Build a feature with an AI agent that first clarifies requirements and gets your approval before coding.
Run test-driven development workflows where the agent writes failing tests, then implementation, then refactors.
Have an AI agent propose and execute a detailed plan for a non-trivial task, with code review at each step.
Integrate disciplined AI-assisted development into your existing coding agent (Claude, Cursor, Copilot, etc.).
Superpowers is a complete software development methodology for AI coding agents, built as a set of composable skills plus initial instructions that ensure the agent actually uses them. The idea: instead of letting your AI agent jump straight into writing code when you ask it to build something, Superpowers makes the agent slow down, clarify what you actually want, propose a plan, and then execute it under a disciplined process.

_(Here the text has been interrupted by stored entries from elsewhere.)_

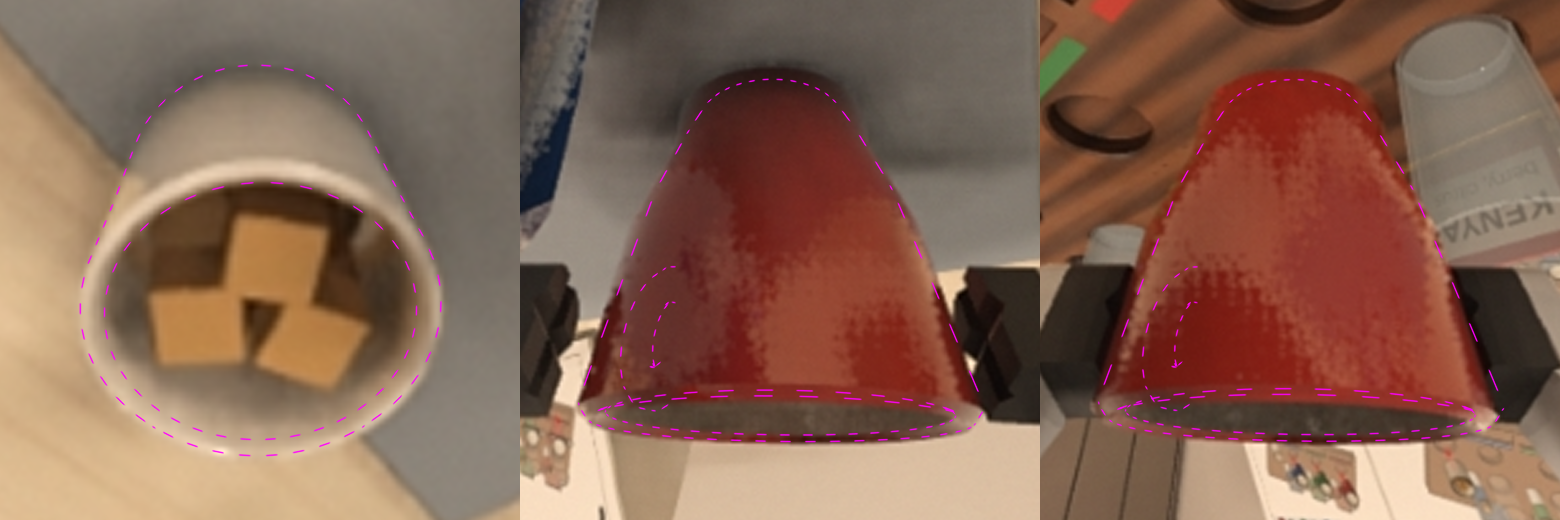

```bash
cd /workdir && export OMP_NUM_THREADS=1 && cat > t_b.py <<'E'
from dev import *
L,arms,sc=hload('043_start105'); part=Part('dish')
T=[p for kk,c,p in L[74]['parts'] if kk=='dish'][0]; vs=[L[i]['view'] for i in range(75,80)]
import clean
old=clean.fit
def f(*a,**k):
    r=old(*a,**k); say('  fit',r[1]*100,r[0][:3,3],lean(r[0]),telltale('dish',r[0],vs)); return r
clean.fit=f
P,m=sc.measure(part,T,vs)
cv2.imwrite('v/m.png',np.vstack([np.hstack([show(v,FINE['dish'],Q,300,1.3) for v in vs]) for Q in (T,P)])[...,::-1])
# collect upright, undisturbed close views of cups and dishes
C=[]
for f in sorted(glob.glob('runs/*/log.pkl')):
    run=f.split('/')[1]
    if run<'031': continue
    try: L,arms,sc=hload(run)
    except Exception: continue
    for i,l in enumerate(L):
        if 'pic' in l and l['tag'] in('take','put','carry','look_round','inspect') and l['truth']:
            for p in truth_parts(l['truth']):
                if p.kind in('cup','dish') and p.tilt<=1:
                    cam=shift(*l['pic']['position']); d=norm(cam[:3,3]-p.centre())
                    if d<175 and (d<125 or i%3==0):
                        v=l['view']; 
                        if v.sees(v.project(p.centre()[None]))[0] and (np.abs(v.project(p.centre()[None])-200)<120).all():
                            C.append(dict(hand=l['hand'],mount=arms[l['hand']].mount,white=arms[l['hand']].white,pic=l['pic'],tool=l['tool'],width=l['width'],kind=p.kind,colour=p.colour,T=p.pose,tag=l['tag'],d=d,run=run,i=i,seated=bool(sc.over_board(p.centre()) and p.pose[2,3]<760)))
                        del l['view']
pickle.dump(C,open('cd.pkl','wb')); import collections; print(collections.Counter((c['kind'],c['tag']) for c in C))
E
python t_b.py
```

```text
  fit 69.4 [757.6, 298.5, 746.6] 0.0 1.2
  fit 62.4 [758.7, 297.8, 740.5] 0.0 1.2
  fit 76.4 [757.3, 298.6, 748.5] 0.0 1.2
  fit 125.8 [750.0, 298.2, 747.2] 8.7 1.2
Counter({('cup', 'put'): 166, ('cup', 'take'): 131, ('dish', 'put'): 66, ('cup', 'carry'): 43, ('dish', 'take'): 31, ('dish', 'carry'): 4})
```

It works by intercepting the moment you fire up your coding agent. The agent runs a brainstorming step that teases out a spec from conversation, then shows it back in chunks short enough for you to read and approve. Once approved, it builds an implementation plan detailed enough for an inexperienced engineer to follow, emphasizing test-driven development (red/green/refactor), YAGNI, and DRY. When you say go, it launches a subagent-driven development process where each engineering task is handled by a fresh subagent and reviewed for spec compliance and code quality before moving on. Skills cover brainstorming, plan-writing, git worktree isolation, executing plans, test-driven development, code review (both requesting and receiving), debugging, and a finishing-branch workflow that decides between merge, PR, keep, or discard.
You'd use Superpowers when you want a coding agent to behave like a careful engineer rather than a code-spewing autocomplete — especially for non-trivial tasks where missing requirements or skipping tests would cost you later. It supports many coding-agent harnesses including Claude Code, Codex CLI and App, Factory Droid, Gemini CLI, OpenCode, Cursor, and GitHub Copilot CLI, with separate install instructions for each. The codebase is shell-based, MIT-licensed, and built by Jesse Vincent. The full README is longer than what was provided.
Generated 2026-05-18 · Model: sonnet-4-6 · Verify against the repo before relying on details.